1. In my opinion, most women nowadays aren't frugal. No matter the age group, YES, cause they are EXPENSIVE to maintain. Imagine a young fresh graduate who has no commitment because he/she still stays with the parents and using the parents' car spends like RM20 on lunch + another RM15 for Boba Tea / Coffee after. How's that frugal if it happens like 2-3 times a week?

2. And when young, these people are exposed to such "lavish" lifestyles, how are they going to learn about frugal when advertisements and propaganda about STARBUCKS (or any high end drink) will somehow elevate the socio-economic status of the person? It will surely get worse.

3. Don't even talk about marriage. Even in first dates / meet-ups, going to a cafe for a meal of about RM50 per person IS A NORMAL EXPECTANCY OF MOST WOMEN OUT THERE. Imagine if it's RM50 per person, we are looking at RM100 just for the meal and we didn't even count the other stuffs like MOVIE etc.

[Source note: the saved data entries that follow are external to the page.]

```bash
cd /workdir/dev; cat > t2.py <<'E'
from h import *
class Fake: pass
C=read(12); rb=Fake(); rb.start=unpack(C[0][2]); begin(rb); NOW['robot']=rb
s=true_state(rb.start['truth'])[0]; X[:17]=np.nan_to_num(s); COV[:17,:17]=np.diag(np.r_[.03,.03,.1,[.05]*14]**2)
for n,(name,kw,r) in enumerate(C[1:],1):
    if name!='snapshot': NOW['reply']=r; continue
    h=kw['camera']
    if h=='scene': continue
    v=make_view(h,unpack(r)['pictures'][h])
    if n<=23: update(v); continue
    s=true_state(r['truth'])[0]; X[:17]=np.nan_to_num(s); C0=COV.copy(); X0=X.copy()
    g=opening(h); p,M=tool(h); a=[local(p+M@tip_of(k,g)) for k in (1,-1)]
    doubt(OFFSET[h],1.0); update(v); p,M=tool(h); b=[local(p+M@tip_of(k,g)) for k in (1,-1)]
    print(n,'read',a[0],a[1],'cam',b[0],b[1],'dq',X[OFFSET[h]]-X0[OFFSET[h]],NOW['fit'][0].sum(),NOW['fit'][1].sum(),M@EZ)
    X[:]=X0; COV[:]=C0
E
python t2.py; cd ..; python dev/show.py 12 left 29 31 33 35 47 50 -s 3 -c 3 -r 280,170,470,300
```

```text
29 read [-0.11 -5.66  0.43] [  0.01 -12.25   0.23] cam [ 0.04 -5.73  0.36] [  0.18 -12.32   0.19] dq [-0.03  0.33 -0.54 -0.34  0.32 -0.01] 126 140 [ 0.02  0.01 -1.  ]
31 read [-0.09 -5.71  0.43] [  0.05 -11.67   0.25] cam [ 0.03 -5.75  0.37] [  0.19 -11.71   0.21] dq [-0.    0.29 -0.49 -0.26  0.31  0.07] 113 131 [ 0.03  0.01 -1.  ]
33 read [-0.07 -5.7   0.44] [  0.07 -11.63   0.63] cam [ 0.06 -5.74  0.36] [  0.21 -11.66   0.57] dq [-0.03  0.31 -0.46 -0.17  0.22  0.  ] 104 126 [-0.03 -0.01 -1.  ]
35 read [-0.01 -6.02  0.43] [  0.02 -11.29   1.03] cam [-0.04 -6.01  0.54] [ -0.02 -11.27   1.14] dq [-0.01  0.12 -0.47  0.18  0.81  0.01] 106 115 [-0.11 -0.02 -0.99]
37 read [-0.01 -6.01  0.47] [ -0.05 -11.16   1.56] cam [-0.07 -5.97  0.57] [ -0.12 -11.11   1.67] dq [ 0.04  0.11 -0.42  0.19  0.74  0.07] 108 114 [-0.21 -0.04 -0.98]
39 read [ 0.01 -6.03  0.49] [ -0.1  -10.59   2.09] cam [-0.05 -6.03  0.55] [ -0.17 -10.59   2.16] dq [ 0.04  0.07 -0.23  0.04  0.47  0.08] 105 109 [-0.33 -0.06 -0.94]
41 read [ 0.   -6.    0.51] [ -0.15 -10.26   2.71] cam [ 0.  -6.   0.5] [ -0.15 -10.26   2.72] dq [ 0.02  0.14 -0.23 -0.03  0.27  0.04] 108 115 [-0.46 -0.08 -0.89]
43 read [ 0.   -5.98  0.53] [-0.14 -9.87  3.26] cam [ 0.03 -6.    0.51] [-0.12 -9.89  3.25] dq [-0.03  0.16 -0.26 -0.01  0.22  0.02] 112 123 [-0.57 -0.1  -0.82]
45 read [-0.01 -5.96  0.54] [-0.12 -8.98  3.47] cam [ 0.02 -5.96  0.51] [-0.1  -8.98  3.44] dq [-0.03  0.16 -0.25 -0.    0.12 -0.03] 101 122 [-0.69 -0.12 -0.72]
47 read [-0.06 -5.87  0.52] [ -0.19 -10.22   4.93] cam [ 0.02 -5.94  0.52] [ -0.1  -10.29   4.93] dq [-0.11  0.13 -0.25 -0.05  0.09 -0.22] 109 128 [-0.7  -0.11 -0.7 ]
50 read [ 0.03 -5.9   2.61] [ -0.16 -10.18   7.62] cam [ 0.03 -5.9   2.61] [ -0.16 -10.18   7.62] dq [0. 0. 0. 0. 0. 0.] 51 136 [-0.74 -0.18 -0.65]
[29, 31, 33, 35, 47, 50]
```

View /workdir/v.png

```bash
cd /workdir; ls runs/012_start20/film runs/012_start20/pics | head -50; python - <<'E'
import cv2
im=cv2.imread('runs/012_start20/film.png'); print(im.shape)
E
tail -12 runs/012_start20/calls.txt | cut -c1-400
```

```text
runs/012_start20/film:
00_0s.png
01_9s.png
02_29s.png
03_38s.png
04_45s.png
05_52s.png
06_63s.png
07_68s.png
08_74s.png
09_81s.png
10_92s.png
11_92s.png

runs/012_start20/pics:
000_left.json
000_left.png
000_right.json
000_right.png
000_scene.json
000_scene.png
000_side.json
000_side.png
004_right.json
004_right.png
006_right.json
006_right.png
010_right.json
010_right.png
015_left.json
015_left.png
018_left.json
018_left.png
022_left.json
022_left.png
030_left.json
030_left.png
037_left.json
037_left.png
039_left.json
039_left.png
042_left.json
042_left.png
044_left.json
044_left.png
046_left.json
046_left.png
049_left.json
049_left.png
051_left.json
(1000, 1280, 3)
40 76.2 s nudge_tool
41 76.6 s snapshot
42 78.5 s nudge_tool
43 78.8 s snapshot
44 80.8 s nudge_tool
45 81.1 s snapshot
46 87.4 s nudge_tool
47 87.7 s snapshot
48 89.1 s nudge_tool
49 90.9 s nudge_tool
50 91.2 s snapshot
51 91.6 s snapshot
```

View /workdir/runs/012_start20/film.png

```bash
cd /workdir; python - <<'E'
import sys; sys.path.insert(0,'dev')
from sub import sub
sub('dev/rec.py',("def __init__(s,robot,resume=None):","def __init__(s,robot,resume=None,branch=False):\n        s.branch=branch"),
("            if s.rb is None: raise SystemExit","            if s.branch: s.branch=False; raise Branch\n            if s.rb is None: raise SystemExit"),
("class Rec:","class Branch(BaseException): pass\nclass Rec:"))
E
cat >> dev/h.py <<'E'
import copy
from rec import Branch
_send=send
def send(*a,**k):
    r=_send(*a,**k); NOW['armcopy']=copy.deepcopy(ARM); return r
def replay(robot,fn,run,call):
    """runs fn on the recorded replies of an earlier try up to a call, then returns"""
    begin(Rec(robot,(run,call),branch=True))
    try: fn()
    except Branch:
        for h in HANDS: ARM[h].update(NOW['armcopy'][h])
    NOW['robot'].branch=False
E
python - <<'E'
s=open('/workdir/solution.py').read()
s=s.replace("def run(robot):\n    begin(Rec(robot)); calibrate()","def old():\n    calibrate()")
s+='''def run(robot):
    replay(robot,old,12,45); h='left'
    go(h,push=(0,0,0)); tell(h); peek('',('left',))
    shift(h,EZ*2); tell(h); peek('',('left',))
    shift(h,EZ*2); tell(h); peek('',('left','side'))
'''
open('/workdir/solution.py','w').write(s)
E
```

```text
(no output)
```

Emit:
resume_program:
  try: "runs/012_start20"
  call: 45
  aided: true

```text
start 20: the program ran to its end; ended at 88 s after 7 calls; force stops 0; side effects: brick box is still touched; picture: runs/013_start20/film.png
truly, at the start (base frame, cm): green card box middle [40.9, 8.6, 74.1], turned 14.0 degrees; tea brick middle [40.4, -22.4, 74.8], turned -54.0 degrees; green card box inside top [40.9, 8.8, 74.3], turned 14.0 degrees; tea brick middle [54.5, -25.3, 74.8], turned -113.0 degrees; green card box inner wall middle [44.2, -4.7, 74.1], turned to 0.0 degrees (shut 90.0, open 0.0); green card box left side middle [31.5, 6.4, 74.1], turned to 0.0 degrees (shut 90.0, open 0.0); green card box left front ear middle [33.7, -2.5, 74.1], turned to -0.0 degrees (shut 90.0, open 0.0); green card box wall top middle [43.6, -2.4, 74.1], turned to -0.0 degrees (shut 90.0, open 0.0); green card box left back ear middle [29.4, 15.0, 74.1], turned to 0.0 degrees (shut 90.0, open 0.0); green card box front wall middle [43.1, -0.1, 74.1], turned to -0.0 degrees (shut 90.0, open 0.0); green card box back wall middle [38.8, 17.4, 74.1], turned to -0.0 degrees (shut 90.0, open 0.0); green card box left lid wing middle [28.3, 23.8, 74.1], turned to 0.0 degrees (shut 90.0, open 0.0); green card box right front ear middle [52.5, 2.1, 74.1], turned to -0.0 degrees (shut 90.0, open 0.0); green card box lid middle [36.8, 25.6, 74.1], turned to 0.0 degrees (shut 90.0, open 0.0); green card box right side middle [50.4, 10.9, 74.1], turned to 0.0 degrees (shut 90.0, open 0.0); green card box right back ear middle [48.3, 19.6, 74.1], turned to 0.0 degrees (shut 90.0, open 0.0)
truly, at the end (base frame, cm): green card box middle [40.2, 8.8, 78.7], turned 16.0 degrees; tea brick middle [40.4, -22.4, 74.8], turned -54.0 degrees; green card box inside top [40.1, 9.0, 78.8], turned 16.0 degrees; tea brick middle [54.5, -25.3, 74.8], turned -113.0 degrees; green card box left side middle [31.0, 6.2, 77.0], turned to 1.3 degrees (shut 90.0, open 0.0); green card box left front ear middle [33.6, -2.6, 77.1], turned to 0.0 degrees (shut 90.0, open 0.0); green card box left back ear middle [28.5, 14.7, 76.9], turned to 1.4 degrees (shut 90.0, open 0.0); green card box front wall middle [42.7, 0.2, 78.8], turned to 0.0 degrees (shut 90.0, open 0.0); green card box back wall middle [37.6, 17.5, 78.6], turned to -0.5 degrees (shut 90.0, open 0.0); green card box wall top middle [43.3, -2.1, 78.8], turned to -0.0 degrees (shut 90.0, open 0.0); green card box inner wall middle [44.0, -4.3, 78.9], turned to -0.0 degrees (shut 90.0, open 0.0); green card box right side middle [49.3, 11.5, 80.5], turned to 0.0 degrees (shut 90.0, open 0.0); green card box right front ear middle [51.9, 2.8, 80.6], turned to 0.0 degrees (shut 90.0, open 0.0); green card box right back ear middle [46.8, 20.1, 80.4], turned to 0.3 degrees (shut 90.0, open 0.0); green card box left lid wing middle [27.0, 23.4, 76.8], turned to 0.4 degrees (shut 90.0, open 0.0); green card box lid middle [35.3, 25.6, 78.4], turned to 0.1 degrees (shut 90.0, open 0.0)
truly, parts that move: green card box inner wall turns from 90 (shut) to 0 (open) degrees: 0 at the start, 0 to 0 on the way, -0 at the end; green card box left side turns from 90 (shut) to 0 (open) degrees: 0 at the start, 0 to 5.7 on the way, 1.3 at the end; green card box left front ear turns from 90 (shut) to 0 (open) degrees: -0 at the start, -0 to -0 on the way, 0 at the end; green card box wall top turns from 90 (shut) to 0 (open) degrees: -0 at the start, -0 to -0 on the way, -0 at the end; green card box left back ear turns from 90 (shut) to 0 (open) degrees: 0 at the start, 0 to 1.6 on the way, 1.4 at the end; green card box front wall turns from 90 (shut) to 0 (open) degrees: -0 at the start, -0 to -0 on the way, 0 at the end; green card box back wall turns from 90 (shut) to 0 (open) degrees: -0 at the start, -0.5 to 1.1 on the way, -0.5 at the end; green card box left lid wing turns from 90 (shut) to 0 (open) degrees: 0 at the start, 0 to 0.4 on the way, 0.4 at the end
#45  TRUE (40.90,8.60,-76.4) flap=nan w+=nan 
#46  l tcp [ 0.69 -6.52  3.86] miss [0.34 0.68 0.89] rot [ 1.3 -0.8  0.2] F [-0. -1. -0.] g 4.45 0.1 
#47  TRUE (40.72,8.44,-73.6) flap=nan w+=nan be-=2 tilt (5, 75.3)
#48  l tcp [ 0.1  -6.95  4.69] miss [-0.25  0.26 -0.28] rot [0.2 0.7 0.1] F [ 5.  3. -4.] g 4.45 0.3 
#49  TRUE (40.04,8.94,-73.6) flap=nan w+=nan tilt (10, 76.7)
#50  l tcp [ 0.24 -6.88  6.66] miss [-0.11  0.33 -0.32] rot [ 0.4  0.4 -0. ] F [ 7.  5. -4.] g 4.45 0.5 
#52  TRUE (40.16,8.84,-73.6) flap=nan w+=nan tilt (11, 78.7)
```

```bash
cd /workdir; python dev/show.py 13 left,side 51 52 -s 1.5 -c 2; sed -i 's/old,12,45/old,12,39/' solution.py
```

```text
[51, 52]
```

So a date costs like what? RM200? So if you date ONCE on a weekly basis you are looking at RM1k or so a month. Maybe if you earn above 5 figures might see it as "sap sap water" but most wage earners don't. And if we talk about 25% to 20% of monthly GROSS EARNINGS spent on DATE, how much savings do guys have?

3. Weddings cost a BOMB nowadays especially Chinese on the guy's side. Dinner already 30-40k average, the Chinese Basket already nearly 15k to 20k, dowry 20-30k. Marrying a daughter needs 100k roughly nowadays, so can frugal partners help you? Even if the girl is FRUGAL, she and her parents will be EXPECTING something there because it's her supposedly ONCE IN A LIFETIME.

For all these things, I feel it's very hard to compromise or discuss. Why? Simple, a person's mind set in stone is already set in stone. You can't change a few years habit in one day. So the advice is still, CHOOSE PROPERLY.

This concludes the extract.